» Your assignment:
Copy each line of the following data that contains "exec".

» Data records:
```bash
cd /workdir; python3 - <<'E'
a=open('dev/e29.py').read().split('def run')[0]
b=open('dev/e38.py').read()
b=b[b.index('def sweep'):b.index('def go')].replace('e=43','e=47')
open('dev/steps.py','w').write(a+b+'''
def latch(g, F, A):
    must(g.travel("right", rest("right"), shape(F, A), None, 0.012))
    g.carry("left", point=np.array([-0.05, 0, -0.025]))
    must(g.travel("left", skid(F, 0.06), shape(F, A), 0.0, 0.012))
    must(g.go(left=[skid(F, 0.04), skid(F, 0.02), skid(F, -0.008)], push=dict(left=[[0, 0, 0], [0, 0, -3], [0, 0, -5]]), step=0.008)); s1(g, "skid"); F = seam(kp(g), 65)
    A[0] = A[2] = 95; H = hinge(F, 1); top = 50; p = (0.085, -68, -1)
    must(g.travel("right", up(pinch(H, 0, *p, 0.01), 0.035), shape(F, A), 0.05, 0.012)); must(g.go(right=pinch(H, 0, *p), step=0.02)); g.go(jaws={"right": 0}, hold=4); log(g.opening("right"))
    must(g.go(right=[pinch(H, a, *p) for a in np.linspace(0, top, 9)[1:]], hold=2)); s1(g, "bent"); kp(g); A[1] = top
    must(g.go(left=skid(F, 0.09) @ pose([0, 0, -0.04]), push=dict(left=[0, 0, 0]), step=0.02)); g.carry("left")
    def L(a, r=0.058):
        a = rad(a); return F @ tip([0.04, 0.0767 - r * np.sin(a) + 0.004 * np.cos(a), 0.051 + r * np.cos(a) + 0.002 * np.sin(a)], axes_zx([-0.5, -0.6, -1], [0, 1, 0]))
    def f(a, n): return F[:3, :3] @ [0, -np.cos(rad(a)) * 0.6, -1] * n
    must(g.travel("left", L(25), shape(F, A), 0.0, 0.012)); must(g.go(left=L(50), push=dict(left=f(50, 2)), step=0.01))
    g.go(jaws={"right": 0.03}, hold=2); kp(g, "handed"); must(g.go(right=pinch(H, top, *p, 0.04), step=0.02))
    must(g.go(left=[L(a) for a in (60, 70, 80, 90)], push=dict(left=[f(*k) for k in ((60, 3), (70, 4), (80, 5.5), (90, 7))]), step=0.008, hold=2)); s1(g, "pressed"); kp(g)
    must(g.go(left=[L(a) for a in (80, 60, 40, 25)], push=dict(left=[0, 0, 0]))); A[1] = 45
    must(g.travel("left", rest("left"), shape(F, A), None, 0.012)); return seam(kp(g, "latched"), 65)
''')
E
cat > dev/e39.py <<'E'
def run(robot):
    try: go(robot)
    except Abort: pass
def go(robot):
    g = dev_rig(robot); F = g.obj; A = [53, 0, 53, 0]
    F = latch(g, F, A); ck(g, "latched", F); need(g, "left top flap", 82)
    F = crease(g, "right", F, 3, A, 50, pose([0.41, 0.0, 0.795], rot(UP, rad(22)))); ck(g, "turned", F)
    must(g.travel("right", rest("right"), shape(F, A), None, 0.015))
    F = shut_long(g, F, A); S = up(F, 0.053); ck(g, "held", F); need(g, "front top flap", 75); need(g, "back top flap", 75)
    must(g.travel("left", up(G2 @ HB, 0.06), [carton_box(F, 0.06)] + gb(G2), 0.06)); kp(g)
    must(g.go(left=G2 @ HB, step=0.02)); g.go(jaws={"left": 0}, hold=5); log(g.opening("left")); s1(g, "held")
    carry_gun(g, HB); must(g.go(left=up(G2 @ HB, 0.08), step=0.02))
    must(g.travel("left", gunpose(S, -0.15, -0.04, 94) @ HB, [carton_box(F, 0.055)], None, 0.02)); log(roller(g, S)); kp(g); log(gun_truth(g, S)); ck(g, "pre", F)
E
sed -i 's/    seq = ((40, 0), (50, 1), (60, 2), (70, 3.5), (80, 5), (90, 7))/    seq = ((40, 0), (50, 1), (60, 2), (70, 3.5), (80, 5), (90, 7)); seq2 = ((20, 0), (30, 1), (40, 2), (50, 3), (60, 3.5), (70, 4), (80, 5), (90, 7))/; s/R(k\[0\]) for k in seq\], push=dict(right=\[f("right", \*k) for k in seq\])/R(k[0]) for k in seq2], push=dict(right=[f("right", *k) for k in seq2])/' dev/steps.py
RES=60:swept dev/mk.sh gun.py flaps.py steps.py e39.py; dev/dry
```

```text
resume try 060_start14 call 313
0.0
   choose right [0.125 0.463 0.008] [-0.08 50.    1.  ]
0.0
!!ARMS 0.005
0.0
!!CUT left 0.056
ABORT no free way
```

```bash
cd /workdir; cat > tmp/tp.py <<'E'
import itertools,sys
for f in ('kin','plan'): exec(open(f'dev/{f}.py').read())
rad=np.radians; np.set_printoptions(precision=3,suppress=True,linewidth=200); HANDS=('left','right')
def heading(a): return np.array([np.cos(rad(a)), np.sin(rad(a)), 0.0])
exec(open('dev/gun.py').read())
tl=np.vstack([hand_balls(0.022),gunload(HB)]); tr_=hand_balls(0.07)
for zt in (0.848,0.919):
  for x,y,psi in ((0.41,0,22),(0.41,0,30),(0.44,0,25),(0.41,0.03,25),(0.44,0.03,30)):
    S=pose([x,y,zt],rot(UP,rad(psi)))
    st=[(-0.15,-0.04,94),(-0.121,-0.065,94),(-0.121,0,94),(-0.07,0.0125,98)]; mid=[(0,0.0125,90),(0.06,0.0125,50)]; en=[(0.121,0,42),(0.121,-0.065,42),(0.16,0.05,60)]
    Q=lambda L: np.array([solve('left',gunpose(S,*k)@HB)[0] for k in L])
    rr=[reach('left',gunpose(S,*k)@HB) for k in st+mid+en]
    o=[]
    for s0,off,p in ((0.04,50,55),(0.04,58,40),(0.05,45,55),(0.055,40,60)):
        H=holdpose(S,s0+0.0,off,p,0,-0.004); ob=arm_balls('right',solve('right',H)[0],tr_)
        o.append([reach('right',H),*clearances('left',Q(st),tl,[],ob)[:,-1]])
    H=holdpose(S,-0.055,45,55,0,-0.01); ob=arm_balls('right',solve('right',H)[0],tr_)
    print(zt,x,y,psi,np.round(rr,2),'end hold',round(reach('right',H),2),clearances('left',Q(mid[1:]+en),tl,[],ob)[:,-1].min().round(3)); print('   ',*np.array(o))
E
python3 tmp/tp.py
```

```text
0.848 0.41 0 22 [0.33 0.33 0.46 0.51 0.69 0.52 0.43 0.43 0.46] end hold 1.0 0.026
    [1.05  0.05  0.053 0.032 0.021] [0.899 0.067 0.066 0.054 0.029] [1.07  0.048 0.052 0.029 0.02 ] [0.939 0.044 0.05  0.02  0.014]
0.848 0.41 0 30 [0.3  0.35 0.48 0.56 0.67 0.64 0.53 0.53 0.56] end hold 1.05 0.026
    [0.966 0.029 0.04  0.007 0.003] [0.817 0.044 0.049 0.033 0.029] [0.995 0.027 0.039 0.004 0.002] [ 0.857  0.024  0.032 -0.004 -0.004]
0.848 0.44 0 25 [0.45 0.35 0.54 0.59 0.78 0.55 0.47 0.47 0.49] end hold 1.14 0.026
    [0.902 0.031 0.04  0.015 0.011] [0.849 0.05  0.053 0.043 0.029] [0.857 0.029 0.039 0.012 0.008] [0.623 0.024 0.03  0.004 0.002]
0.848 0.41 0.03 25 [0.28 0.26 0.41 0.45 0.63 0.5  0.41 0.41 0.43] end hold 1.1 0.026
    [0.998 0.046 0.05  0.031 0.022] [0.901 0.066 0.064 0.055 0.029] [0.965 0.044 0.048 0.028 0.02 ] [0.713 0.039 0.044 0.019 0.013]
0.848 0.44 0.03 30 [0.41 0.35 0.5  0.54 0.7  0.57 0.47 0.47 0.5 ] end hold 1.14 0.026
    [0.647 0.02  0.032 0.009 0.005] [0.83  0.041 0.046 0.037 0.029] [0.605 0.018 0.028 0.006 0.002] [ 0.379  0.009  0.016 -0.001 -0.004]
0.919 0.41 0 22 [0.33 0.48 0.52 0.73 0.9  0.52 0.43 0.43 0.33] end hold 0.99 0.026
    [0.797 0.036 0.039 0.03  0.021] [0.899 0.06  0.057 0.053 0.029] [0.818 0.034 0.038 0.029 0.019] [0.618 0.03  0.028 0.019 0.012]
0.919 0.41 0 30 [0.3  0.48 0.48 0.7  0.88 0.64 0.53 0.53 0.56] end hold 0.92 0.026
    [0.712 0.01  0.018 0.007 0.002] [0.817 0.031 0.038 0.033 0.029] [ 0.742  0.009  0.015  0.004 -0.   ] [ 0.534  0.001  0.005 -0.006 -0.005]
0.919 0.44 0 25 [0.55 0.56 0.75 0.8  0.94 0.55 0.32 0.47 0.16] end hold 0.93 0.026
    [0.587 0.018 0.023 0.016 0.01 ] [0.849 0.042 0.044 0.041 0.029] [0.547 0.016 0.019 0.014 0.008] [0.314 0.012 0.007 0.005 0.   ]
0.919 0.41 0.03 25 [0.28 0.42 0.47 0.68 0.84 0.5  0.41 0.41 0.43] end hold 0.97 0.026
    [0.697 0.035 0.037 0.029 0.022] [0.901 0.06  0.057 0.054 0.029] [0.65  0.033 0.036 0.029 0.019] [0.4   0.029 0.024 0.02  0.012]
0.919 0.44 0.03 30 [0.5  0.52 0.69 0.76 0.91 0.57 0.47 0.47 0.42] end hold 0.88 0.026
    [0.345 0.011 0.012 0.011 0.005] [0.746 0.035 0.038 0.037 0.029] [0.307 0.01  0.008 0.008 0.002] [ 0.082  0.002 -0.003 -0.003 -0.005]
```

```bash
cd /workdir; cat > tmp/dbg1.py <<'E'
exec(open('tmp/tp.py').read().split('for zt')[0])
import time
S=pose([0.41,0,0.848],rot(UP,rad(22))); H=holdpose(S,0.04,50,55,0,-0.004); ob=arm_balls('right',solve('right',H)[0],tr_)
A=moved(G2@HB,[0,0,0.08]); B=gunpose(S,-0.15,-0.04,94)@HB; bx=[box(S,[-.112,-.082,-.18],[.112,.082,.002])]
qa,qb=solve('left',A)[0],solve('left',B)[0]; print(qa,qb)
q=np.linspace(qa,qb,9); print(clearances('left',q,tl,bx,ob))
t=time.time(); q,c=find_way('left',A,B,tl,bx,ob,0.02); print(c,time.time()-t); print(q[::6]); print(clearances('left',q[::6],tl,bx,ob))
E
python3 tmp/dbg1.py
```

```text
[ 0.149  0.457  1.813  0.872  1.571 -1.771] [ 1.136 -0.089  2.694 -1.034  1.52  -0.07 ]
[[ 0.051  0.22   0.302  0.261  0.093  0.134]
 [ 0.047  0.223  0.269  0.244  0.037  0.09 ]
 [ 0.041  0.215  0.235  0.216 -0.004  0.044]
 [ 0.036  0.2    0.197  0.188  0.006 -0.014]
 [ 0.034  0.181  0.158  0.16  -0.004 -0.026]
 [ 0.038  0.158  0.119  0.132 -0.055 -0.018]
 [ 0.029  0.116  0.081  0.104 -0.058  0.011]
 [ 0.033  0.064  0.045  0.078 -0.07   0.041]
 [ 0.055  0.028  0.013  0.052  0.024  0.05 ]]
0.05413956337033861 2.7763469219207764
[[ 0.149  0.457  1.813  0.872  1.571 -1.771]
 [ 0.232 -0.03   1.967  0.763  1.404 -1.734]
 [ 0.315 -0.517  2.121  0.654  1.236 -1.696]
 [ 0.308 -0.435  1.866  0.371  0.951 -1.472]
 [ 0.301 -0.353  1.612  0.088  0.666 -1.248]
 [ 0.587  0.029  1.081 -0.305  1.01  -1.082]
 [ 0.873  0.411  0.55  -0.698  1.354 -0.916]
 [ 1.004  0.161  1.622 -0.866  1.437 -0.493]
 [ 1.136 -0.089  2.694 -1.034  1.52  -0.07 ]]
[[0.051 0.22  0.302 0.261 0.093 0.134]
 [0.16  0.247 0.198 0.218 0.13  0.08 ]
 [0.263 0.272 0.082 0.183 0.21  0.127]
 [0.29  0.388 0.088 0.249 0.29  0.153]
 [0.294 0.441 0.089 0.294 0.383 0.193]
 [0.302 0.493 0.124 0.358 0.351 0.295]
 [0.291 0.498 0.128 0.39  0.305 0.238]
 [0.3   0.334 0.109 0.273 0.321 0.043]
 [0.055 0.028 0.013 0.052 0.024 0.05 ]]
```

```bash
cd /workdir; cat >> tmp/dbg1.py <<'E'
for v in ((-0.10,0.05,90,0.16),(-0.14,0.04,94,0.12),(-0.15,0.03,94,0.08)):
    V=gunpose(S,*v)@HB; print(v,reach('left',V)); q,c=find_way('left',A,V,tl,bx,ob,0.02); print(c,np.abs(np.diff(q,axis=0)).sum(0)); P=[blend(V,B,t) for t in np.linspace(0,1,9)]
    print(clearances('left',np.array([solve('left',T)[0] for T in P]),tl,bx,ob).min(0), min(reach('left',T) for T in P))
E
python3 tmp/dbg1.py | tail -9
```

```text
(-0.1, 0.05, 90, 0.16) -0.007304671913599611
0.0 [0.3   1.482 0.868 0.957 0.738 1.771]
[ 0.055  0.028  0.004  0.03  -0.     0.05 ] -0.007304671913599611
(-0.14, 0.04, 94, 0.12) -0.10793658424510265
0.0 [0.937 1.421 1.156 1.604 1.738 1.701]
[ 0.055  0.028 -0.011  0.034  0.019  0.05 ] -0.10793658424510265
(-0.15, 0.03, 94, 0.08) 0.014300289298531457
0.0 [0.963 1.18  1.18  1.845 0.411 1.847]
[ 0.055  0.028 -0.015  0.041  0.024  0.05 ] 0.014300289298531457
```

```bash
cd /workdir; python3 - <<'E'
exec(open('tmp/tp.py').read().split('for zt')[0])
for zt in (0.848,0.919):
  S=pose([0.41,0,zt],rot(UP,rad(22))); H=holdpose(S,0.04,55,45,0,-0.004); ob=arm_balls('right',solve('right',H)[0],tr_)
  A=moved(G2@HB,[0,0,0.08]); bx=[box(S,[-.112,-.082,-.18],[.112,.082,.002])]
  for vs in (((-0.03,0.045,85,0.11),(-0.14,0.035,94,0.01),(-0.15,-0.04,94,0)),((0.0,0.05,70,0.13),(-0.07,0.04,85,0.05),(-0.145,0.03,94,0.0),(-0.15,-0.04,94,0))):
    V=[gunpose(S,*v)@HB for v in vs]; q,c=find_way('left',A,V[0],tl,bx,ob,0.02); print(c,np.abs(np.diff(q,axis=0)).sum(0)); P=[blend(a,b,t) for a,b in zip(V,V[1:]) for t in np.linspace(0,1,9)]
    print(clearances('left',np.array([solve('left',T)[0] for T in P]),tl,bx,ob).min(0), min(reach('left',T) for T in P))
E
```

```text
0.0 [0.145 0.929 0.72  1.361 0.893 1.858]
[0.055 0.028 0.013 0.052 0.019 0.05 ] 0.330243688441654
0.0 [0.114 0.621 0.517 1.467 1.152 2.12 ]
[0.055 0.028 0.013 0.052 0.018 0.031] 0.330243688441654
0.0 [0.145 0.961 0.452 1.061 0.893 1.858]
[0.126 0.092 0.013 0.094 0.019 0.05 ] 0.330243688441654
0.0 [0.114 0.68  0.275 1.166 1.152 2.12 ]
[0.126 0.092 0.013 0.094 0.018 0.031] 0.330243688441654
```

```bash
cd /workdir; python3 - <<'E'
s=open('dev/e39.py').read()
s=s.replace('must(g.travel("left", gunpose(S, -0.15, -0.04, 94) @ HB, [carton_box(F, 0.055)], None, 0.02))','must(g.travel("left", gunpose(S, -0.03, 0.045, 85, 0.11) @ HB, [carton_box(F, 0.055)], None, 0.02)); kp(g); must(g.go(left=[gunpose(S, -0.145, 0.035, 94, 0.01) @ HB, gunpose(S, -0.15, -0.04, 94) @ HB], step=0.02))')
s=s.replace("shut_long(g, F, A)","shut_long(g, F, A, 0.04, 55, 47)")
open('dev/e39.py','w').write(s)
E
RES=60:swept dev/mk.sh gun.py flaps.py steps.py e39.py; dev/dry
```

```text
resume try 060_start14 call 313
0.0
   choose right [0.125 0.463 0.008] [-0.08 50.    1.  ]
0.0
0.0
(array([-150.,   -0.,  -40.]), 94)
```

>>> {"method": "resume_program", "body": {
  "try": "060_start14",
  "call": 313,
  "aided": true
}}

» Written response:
for f in ('kin','plan'): exec(open(f'dev/{f}.py').read())
exec(open('dev/gun.py').read())
exec(open('tmp/tp.py').read().split('for zt')[0])
exec(open('tmp/tp.py').read().split('for zt')[0])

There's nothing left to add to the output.